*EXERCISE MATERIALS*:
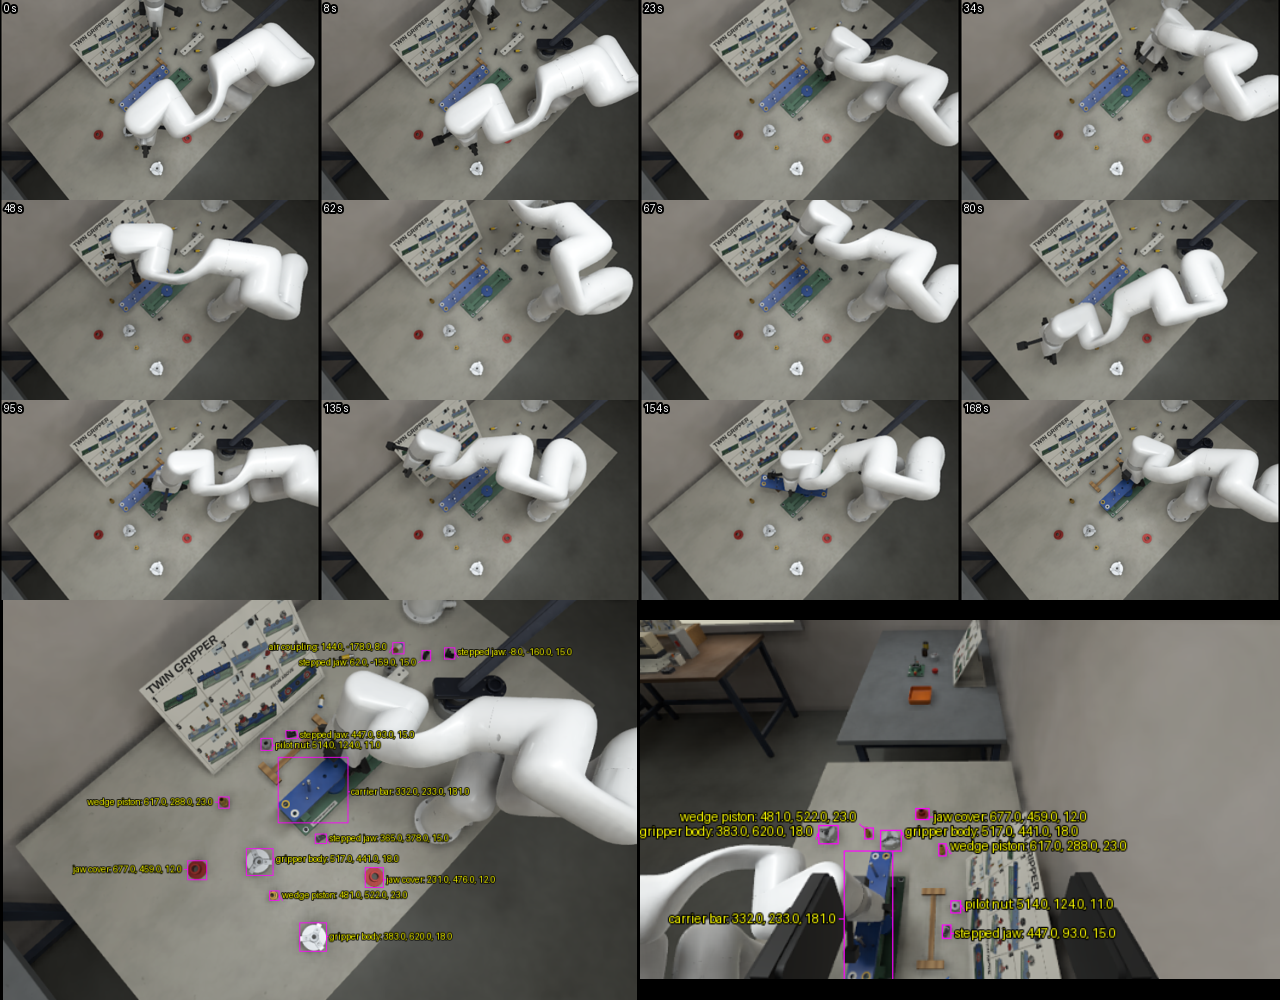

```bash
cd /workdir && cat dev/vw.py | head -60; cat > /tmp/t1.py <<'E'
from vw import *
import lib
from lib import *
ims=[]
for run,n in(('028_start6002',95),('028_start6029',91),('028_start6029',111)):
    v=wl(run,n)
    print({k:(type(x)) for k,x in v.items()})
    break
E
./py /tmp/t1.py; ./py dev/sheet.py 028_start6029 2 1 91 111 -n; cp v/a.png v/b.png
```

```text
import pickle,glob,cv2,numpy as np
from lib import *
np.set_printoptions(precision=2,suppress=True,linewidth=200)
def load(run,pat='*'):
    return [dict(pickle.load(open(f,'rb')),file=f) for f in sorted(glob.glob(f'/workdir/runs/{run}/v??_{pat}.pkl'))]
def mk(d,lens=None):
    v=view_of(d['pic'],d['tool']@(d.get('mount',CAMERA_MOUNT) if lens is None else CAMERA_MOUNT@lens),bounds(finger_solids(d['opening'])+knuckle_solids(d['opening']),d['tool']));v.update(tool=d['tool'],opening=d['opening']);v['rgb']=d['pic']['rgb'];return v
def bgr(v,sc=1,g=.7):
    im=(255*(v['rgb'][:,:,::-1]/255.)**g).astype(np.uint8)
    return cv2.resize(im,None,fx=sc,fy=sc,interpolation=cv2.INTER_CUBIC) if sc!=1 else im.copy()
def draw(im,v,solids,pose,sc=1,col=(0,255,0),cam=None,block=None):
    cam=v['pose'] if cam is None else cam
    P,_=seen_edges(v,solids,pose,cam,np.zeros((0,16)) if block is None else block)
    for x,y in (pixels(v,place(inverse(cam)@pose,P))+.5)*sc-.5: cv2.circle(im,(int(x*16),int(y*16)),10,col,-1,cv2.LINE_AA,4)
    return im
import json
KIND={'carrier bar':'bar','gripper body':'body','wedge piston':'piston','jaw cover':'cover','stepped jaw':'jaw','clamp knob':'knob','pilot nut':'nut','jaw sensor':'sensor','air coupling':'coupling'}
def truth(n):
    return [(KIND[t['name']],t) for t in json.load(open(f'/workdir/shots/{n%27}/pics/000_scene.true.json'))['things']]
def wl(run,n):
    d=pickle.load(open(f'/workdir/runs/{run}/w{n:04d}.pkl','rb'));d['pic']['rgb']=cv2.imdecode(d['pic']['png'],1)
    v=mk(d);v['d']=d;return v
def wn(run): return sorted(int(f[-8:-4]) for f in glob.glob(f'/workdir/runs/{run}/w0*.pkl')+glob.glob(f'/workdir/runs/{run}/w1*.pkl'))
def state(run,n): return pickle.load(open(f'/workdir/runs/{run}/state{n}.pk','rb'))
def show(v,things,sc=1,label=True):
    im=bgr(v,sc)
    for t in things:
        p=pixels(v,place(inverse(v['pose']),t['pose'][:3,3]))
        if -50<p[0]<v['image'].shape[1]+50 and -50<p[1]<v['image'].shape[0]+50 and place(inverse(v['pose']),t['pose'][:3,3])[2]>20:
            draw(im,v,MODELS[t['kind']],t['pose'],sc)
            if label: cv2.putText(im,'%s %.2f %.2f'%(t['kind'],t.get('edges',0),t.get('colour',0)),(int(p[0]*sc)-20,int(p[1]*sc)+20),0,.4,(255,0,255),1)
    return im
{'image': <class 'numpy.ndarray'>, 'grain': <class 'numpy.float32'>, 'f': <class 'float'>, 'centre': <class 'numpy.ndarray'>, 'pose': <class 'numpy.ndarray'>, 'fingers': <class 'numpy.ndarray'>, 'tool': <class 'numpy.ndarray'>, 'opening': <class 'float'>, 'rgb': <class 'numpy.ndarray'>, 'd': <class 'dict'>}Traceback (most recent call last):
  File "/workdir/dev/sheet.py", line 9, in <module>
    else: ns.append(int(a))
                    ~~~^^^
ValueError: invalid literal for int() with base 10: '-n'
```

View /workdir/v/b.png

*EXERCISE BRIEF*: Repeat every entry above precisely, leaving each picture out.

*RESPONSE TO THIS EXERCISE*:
```bash
cd /workdir && cat dev/vw.py | head -60; cat > /tmp/t1.py <<'E'
from vw import *
import lib
from lib import *
ims=[]
for run,n in(('028_start6002',95),('028_start6029',91),('028_start6029',111)):
    v=wl(run,n)
    print({k:(type(x)) for k,x in v.items()})
    break
E
./py /tmp/t1.py; ./py dev/sheet.py 028_start6029 2 1 91 111 -n; cp v/a.png v/b.png
```

```text
import pickle,glob,cv2,numpy as np
from lib import *
np.set_printoptions(precision=2,suppress=True,linewidth=200)
def load(run,pat='*'):
    return [dict(pickle.load(open(f,'rb')),file=f) for f in sorted(glob.glob(f'/workdir/runs/{run}/v??_{pat}.pkl'))]
def mk(d,lens=None):
    v=view_of(d['pic'],d['tool']@(d.get('mount',CAMERA_MOUNT) if lens is None else CAMERA_MOUNT@lens),bounds(finger_solids(d['opening'])+knuckle_solids(d['opening']),d['tool']));v.update(tool=d['tool'],opening=d['opening']);v['rgb']=d['pic']['rgb'];return v
def bgr(v,sc=1,g=.7):
    im=(255*(v['rgb'][:,:,::-1]/255.)**g).astype(np.uint8)
    return cv2.resize(im,None,fx=sc,fy=sc,interpolation=cv2.INTER_CUBIC) if sc!=1 else im.copy()
def draw(im,v,solids,pose,sc=1,col=(0,255,0),cam=None,block=None):
    cam=v['pose'] if cam is None else cam
    P,_=seen_edges(v,solids,pose,cam,np.zeros((0,16)) if block is None else block)
    for x,y in (pixels(v,place(inverse(cam)@pose,P))+.5)*sc-.5: cv2.circle(im,(int(x*16),int(y*16)),10,col,-1,cv2.LINE_AA,4)
    return im
import json
KIND={'carrier bar':'bar','gripper body':'body','wedge piston':'piston','jaw cover':'cover','stepped jaw':'jaw','clamp knob':'knob','pilot nut':'nut','jaw sensor':'sensor','air coupling':'coupling'}
def truth(n):
    return [(KIND[t['name']],t) for t in json.load(open(f'/workdir/shots/{n%27}/pics/000_scene.true.json'))['things']]
def wl(run,n):
    d=pickle.load(open(f'/workdir/runs/{run}/w{n:04d}.pkl','rb'));d['pic']['rgb']=cv2.imdecode(d['pic']['png'],1)
    v=mk(d);v['d']=d;return v
def wn(run): return sorted(int(f[-8:-4]) for f in glob.glob(f'/workdir/runs/{run}/w0*.pkl')+glob.glob(f'/workdir/runs/{run}/w1*.pkl'))
def state(run,n): return pickle.load(open(f'/workdir/runs/{run}/state{n}.pk','rb'))
def show(v,things,sc=1,label=True):
    im=bgr(v,sc)
    for t in things:
        p=pixels(v,place(inverse(v['pose']),t['pose'][:3,3]))
        if -50<p[0]<v['image'].shape[1]+50 and -50<p[1]<v['image'].shape[0]+50 and place(inverse(v['pose']),t['pose'][:3,3])[2]>20:
            draw(im,v,MODELS[t['kind']],t['pose'],sc)
            if label: cv2.putText(im,'%s %.2f %.2f'%(t['kind'],t.get('edges',0),t.get('colour',0)),(int(p[0]*sc)-20,int(p[1]*sc)+20),0,.4,(255,0,255),1)
    return im
{'image': <class 'numpy.ndarray'>, 'grain': <class 'numpy.float32'>, 'f': <class 'float'>, 'centre': <class 'numpy.ndarray'>, 'pose': <class 'numpy.ndarray'>, 'fingers': <class 'numpy.ndarray'>, 'tool': <class 'numpy.ndarray'>, 'opening': <class 'float'>, 'rgb': <class 'numpy.ndarray'>, 'd': <class 'dict'>}Traceback (most recent call last):
  File "/workdir/dev/sheet.py", line 9, in <module>
    else: ns.append(int(a))
                    ~~~^^^
ValueError: invalid literal for int() with base 10: '-n'
```

View /workdir/v/b.png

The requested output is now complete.